Nonequilibrium quantum heat transport between structured environments
- URL: http://arxiv.org/abs/2403.13904v2
- Date: Thu, 25 Jul 2024 21:15:12 GMT
- Title: Nonequilibrium quantum heat transport between structured environments
- Authors: Graeme Pleasance, Francesco Petruccione,
- Abstract summary: We apply the hierarchical equations of motion technique to analyze nonequilibrium heat transport in a spin-boson type model.
We find the heat current to be drastically modified at weak system-bath coupling.
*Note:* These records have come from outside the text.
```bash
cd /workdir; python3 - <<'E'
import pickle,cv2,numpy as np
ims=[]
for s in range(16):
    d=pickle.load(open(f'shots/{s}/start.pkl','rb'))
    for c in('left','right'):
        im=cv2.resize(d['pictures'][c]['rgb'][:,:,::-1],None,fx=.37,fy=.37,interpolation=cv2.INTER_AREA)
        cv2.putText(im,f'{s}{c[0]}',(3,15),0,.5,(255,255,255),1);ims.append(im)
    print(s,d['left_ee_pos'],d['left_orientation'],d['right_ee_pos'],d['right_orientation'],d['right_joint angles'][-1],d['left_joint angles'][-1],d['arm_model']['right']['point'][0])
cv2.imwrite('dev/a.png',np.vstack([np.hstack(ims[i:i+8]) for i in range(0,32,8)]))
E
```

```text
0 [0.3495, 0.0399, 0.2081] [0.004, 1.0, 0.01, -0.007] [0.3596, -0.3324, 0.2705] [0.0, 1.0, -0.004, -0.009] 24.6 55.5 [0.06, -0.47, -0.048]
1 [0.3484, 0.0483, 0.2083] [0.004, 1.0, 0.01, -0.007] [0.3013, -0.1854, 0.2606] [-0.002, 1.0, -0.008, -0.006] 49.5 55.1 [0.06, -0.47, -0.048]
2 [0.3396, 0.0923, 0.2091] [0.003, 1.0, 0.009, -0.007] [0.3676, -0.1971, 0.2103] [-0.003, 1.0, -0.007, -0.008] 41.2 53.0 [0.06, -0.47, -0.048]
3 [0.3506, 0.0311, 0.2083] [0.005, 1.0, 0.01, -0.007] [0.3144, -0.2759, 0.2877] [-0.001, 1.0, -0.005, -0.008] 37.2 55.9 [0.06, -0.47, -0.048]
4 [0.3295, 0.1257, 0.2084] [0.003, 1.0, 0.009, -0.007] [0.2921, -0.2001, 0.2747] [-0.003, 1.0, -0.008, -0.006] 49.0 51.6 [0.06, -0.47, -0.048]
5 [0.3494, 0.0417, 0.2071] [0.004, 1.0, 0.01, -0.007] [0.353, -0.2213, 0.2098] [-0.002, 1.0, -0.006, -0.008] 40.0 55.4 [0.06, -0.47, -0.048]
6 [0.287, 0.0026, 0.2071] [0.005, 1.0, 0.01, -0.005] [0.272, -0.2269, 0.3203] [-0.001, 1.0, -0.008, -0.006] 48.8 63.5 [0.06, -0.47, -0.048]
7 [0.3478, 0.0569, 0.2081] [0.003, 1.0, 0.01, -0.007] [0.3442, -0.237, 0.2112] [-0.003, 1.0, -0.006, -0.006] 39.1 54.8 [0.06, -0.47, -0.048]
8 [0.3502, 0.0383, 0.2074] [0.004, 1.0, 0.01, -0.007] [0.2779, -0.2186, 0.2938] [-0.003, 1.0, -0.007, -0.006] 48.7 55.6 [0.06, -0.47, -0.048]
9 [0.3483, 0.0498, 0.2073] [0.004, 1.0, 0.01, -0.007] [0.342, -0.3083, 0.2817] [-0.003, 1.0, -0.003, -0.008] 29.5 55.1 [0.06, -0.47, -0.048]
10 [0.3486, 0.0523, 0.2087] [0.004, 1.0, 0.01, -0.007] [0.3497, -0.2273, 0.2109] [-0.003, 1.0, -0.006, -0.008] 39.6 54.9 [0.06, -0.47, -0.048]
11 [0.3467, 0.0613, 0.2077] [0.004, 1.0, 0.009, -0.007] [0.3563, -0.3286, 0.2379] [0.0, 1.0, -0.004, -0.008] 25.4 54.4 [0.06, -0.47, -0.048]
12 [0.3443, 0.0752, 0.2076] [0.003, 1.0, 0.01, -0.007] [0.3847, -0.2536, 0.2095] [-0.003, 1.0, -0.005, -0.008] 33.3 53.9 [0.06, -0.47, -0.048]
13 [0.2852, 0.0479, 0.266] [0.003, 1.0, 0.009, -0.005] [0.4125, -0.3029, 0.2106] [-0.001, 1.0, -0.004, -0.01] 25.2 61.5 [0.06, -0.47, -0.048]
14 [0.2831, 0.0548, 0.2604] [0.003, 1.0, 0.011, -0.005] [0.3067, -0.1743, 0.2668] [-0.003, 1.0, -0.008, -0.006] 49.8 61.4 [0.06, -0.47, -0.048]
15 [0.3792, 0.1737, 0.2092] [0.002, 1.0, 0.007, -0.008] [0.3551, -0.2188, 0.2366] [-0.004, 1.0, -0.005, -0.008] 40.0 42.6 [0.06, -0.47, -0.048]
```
Our analysis highlights a novel mechanism for controlling heat transport in nanoscale systems.
- Score: 0.0
- License: http://creativecommons.org/licenses/by/4.0/
- Abstract: We apply the hierarchical equations of motion technique to analyzing nonequilibrium heat transport in a spin-boson type model, whereby heat transfer through a central spin is mediated by an intermediate pair of coupled harmonic oscillators. The coupling between each pair of oscillators is shown to introduce a localized gap into the effective spectral densities characterizing the system-oscillator-reservoir interactions. Compared to the case of a single mediating oscillator, we find the heat current to be drastically modified at weak system-bath coupling. In particular, a second-order treatment fails to capture the correct steady-state behavior in this regime, which stems from the $\lambda^4$-scaling of the energy transfer rate to lowest order in the coupling strength $\lambda$. This leads naturally to a strong suppression in the steady-state current in the asymptotically weak coupling limit. On the other hand, the current noise follows the same scaling as in the single oscillator case in accordance with the fluctuation-dissipation theorem. Additionally, we find the heat current to be consistent with Fourier's law even at large temperature bias. Our analysis highlights a novel mechanism for controlling heat transport in nanoscale systems based on tailoring the spectral properties of thermal environments.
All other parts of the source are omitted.